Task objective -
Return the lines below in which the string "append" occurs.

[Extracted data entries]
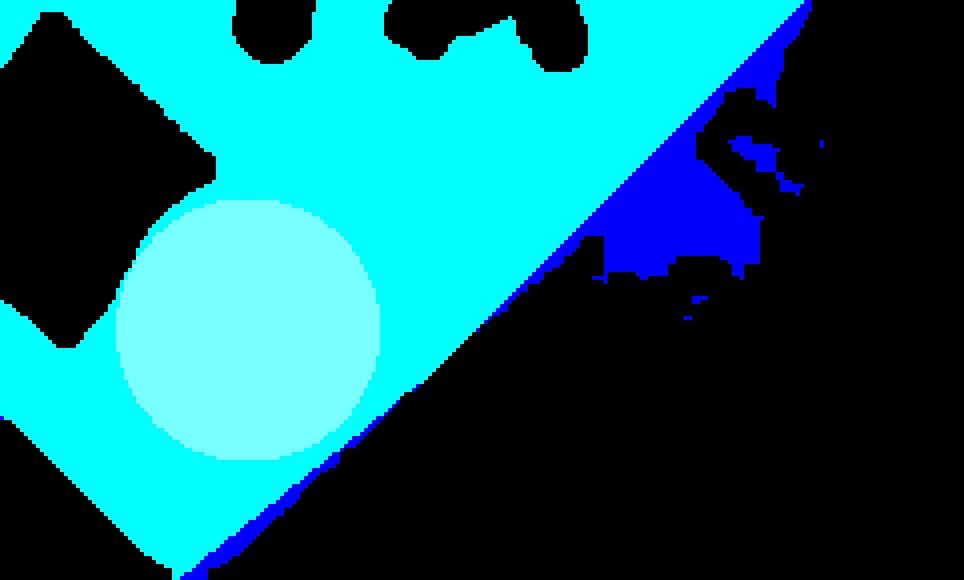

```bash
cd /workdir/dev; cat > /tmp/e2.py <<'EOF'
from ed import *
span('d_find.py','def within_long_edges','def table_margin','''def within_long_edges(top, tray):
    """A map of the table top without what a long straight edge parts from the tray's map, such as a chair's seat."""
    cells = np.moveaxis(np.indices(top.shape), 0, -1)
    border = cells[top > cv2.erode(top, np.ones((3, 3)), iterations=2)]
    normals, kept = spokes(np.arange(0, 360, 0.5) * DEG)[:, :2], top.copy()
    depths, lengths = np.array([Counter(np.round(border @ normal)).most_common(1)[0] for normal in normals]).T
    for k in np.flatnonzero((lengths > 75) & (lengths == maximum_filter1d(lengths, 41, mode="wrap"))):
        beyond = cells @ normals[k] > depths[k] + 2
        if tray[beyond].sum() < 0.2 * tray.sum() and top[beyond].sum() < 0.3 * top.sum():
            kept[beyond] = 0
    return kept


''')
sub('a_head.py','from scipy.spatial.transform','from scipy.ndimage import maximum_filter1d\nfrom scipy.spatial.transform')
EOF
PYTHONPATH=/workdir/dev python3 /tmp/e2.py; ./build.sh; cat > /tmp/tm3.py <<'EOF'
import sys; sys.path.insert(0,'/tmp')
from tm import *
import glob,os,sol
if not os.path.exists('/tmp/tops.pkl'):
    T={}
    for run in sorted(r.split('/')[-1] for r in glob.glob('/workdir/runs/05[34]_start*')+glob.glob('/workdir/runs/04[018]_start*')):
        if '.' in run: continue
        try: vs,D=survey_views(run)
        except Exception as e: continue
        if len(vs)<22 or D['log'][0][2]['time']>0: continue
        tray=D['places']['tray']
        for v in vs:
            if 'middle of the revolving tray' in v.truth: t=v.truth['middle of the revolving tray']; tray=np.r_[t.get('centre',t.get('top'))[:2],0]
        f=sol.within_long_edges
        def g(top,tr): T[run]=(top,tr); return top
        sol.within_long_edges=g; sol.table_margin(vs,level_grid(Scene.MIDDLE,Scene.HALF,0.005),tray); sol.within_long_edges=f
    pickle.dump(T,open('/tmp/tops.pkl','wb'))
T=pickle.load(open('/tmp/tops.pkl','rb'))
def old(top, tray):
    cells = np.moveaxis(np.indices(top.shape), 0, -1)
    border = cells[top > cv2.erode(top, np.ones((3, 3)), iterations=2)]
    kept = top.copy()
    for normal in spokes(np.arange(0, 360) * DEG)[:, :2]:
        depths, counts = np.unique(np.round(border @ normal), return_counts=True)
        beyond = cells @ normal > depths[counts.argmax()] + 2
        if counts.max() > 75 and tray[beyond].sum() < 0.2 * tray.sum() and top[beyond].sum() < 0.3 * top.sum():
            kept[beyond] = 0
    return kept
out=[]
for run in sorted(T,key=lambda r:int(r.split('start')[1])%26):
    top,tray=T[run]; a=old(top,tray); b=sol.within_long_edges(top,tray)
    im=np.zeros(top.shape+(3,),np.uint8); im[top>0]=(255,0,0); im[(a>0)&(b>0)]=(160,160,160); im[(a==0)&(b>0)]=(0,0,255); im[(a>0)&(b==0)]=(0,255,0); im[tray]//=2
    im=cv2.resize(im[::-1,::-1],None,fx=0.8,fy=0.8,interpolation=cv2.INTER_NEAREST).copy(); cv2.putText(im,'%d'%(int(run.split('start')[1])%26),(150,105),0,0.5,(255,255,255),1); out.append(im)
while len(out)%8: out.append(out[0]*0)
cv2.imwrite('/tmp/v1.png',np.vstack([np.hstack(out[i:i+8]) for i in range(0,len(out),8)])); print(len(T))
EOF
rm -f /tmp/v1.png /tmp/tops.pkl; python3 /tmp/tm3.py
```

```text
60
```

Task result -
    im=cv2.resize(im[::-1,::-1],None,fx=0.8,fy=0.8,interpolation=cv2.INTER_NEAREST).copy(); cv2.putText(im,'%d'%(int(run.split('start')[1])%26),(150,105),0,0.5,(255,255,255),1); out.append(im)
while len(out)%8: out.append(out[0]*0)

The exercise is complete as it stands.